ZUPTA Criminals Reduced The Nation To International Financial Pariah – South Africa was “grey listed” in February 2023. Now the Financial Action Task Force (FATF) announced on February 21, 2025 the satisfaction of four of the final six outstanding Action Items at the conclusion of its latest plenary meetings in Paris, France. That leave only two more to satisfy – and – the hardest two of all. South Africa is now deemed by FATF to have satisfied or significantly satisfied 20 of the 22 Action Items set forth in the FATF recommended and South African proposed corrective Action Plan, leaving only two Action Items to be addressed.1 The Plenary agreed to give South Africa more time to address these two remaining Action Items than what was offered in the original sanction order grey listing the nation. Instead of now, South Africa has until the next reporting period (that runs from March 2025 to June 2025) to substantively resolve these two Action Items. Should South Africa address both outstanding Action Items and complete action by June 2025 it is theoretically possible that it would enable an exit from “grey listing” by October 2025. Successful meaningful institutional reforms on these two Action Items would enable South Africa to be considered by the FATF for delisting from the “grey list” at the October 2025 Plenary. The February 2025 assessment was led by the International Monetary Fund which recommended the positive rating to FATF members at the Plenary.
1 FATF criticised South Africa’s failure to show serious commitment to prosecuting individuals linked to state capture. Countering terrorism financing remains a key deficiency for South Africa. In 2021, FATF gave the country one of its lowest scores for countering terrorist financing. The warning signs became clear by the end of 2022, but despite urgent legislation introduced to avoid grey listing, it happened in February 2023.
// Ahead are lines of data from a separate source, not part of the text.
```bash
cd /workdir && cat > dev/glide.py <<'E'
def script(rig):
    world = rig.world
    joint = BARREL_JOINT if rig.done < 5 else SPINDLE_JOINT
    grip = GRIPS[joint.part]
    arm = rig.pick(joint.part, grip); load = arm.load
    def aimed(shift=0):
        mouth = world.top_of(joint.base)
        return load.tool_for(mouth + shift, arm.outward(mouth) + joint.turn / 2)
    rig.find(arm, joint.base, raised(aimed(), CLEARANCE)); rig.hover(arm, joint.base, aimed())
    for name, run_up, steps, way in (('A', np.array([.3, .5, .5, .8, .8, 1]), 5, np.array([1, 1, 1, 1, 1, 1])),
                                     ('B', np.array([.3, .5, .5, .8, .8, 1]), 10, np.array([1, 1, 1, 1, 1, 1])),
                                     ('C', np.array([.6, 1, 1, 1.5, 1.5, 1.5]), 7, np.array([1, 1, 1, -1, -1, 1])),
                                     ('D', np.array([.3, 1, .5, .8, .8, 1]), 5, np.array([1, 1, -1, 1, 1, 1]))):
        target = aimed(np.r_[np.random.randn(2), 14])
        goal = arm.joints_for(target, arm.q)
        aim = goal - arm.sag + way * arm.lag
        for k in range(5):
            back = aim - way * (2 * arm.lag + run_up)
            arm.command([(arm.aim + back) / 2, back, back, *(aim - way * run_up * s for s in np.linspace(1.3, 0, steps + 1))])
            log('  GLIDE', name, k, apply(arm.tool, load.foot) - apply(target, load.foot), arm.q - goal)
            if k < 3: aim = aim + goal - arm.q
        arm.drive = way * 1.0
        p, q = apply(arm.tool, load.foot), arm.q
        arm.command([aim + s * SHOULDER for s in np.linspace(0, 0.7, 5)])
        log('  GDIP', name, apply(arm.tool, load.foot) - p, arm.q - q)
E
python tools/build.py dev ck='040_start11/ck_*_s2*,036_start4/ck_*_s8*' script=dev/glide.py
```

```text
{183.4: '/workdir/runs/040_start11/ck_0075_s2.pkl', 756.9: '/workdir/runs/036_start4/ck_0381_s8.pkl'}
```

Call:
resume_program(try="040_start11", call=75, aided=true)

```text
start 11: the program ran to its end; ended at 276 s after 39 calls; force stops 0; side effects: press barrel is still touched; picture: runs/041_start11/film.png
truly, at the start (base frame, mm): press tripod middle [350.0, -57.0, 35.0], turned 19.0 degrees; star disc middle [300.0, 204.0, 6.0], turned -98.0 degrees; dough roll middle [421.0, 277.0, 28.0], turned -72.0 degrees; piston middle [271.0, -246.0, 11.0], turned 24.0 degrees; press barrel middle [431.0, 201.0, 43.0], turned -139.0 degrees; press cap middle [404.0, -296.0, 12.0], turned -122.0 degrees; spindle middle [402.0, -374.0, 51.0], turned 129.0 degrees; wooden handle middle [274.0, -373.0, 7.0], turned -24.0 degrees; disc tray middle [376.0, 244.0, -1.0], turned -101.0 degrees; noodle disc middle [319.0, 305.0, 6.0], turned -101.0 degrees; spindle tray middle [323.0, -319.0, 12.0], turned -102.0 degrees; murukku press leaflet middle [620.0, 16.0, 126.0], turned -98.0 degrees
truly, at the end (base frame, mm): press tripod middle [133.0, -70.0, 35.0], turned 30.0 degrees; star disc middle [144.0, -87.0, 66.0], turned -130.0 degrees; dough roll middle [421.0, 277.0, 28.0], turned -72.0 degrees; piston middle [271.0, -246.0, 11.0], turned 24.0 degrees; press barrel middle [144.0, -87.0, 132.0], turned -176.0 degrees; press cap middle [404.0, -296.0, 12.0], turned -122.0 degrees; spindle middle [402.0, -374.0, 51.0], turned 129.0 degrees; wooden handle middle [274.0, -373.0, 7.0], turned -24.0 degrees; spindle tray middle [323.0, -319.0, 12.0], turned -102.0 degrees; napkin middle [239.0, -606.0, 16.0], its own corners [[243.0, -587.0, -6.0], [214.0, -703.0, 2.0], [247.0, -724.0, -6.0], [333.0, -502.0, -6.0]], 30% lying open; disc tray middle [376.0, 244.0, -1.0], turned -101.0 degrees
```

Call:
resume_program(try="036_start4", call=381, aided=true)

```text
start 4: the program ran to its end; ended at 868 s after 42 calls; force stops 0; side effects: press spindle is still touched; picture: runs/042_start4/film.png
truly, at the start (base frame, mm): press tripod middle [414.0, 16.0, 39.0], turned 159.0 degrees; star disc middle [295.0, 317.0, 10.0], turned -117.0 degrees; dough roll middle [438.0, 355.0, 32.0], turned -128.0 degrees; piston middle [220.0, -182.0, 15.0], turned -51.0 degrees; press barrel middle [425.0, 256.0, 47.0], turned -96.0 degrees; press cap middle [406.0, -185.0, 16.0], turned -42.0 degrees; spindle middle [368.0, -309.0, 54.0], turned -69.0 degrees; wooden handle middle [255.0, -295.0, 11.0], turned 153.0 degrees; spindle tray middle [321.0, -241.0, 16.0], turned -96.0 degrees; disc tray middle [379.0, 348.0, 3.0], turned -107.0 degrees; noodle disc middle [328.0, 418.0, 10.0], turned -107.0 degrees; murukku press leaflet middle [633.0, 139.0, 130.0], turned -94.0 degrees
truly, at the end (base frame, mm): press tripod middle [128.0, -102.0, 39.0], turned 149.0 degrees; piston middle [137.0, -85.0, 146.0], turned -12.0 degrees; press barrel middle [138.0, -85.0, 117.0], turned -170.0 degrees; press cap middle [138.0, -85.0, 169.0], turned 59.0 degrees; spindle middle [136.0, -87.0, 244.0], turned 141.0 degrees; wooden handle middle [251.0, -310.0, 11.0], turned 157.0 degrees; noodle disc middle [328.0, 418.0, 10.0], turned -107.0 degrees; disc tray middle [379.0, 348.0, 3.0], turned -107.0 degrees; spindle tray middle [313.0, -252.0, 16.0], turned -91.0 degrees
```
The end of the kleptocratic regime2 of Jacob Zuma on February 14, 2018 did not automatically restore all the functions of good government disassembled and discredited over the prior nine years.3 The Zuma purposeful refusal to sign the Financial Intelligence Centre Amendments Act (FICA) was the most significant cause of the grey listing.4 The law remained unsigned until April 26, 2017 such was the opposition within the ruling African National Congress party and Zuma’s faction.5 There were other hi-jinx in favor of the ruling cabal including a weekend decapitation of the financial cluster blocking a raft of self-dealing, and a dual taxation treaty with the UAE to shield purloined wealth sequestered in Dubai from South African taxing authorities.6
Consider the context in which FATF determined grey listing was a required action. The Zuma presidency commenced on May 9, 2009. When he installed his cabinet the Moody’s Rating was already pegged at A3 Stable (July 18, 2009) which was an improvement on the Baa1 Positive (June 5, 2007) rating fought for by President Thabo Mvuyelwa Mbeki and his team. The rating progressively tumbled as the Zuma corruption broke open in the press with the Moody’s Rating dropping to Baa2 (April 3, 2017) and further still to Baa3 Stable (March 23, 2018) after his departure from office February 14, 2018. Moody’s last adjusted the rating to Ba27 Stable on April 1, 2022 – before grey listing – which is a “junk status”8 and Moody’s has not altered that rating to date.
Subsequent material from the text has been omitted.